Mind elsewhere…

processing a bottle of wine at the end of a week where I’ve only allowed orange juice and lemonade to pass my lips of an evening (of course I’ve still been drinking meths and cooking sherry during the day, but at night I have abstained ;)) and on a rant about the stuff I’ve watched this week courtesy of HFW and Jamie Oliver about chickens and stuff. Oh and loads of things I have been reading about green lifestyles from a new forum I’ve just joined. Well it’s all stuff for a more lucid moment really, so I’ll try and come back to it. Or save it for the forums. Or start a new blog. Or something :lol:.

I worked today. It was good. I spent some time in a fairly heavyweight – for the library service – discussion with my direct boss and the big boss about income generation, the direction the library should be headed in and stuff like that. When I’m at work I could so easily throw in the whole idea of Home Education and get stuck right in to what I’m doing while I’m there – the opportunities are huge, I could sweep in there with new ideas and thoughts and blow them away and really carve a career for myself. But then I come home and rediscover where my heart lays and remind myself once again that the time is not now, but it will come. It will come. Got some very positive feedback today though and was very chuffed to realise that for my 11 hours a week I am indeed valued and my potential is indeed recognised and there is an element of frustration from my employers that I can’t be there for more hours too. This is not the first time since I ‘chucked it all in to be a stay at home, Home Educating parent’ that I have had people talk to me with an air of ‘you’re wasted’ about them – my ex boss Miranda still regularly rings me up to ask if I am still insisting on not doing all the amazing things professionally and career wise that I could be doing in favour of answering my children’s ‘why?’ questions. However the one thing I do pride myself on is doing whatever it is I am doing at the time properly. And for me, with access to all the information, evidence and proof I have before me, for now, this is doing parenting properly. And currently that is first and foremost what I am, plenty of time for other stuff as and when.
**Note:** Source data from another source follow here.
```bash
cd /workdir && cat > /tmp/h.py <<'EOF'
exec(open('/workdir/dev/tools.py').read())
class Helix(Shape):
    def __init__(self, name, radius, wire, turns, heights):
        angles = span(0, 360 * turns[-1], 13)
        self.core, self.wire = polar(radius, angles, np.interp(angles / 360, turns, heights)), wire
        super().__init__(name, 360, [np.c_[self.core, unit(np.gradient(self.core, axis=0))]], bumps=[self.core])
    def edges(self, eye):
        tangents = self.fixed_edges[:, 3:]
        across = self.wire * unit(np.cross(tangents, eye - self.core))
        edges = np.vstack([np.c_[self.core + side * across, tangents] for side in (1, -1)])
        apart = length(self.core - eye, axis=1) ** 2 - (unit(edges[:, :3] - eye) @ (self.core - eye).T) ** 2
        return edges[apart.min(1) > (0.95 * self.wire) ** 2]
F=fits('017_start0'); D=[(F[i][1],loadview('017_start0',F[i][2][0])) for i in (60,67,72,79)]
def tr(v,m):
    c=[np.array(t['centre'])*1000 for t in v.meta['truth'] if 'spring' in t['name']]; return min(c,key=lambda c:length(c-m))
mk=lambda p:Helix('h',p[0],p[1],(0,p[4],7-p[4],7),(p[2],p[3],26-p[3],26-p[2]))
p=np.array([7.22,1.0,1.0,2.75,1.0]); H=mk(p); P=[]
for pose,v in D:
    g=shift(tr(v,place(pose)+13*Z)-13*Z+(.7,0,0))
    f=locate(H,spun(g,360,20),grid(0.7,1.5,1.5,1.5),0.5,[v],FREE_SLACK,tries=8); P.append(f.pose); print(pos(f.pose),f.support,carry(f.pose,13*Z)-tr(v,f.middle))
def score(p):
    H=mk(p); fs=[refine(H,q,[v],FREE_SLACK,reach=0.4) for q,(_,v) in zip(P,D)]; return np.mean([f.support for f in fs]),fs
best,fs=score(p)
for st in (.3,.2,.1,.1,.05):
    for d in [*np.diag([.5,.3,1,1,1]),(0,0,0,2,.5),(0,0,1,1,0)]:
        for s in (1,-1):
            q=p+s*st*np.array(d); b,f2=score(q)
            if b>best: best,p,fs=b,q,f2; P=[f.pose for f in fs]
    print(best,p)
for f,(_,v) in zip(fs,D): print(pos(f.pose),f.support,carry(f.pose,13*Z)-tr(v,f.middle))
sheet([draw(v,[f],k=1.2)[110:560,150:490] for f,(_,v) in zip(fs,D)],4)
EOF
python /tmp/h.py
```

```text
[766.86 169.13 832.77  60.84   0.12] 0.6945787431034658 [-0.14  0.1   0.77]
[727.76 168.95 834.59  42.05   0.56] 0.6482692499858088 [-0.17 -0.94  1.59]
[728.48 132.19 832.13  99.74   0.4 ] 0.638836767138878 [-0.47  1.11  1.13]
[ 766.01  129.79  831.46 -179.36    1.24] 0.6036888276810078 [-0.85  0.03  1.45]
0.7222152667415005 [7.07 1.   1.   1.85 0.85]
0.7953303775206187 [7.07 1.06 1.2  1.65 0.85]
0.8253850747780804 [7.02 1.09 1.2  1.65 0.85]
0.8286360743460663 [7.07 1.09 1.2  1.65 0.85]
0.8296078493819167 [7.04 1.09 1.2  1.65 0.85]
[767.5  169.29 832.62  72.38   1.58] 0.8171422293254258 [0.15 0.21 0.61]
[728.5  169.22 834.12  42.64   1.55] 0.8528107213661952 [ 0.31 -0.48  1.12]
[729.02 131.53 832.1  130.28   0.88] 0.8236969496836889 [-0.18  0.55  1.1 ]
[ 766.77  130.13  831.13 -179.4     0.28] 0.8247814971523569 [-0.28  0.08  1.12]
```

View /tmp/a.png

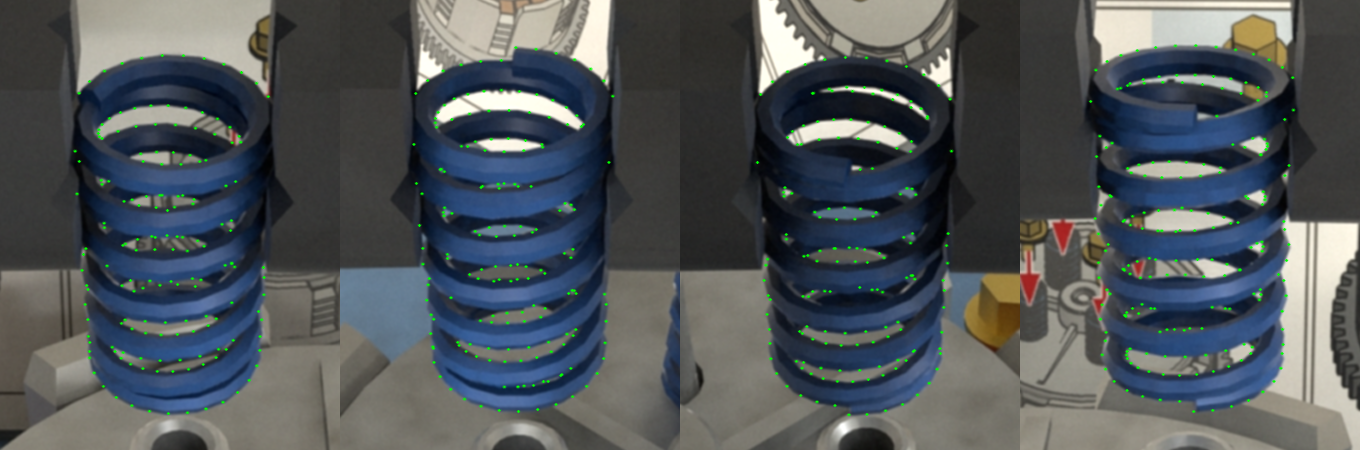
Meanwhile back at home, this morning Julie, Jack and Maisie were here. They did lots of playing (in every room of the house, using every toy we possess judging by the state of the house when I got home :roll:) and they watched Madagascar which Jack and Maisie had caught a glimpse of somewhere yesterday and expressed an interest in seeing so Julie asked if we had it (well duh!) and Davies and Scarlett were thrilled to introduced J and M to the delights of. I prepared them in advance last night to ensure they dwelt on the ‘I like to move it move it’ bit as I am very confident that Chris will particularly appreciate that 😉 :lol:. My Dad was here in the afternoon. When I got home he said Scarlett had told him he was no fun because he’d not played with her enough and he’d then reminded her of all the playing they had done 😆 Love that my children are nagging my Dad to look after them in accordance with their high standards 😆 HFW and Jamie Oliver would be pleased that not only have they broken out of the battery-childhood mould they are free range to the extreme! 😆

As ever when I’ve been at work all day the children were super cuddly so after tea and Ady getting home they stayed up and we watched the double bill of Doctor Who that was on BBC3, which was the Family Of Blood two parter. So I sat with Davies strewn across my lap and Scarlett perched on my shoulders :lol:. I cried, obviously and we talked lots about very young men fighting in the war, telepathy (which led on to hypnosis again) and fortune telling with crystal balls, tarot cards and tea leaves.

I’ve been mightily pissed off by an email buyer today so am exercising supreme self control to not reply to an email in the manner my fingers are twitching to do and am going to bed instead!

One reply on “Mind elsewhere…”

  1. I constantly have that ‘Me or Them’ feeling in my head with regards work however much fun we have with like minded families on windy, wet, winter walks(UK) in January.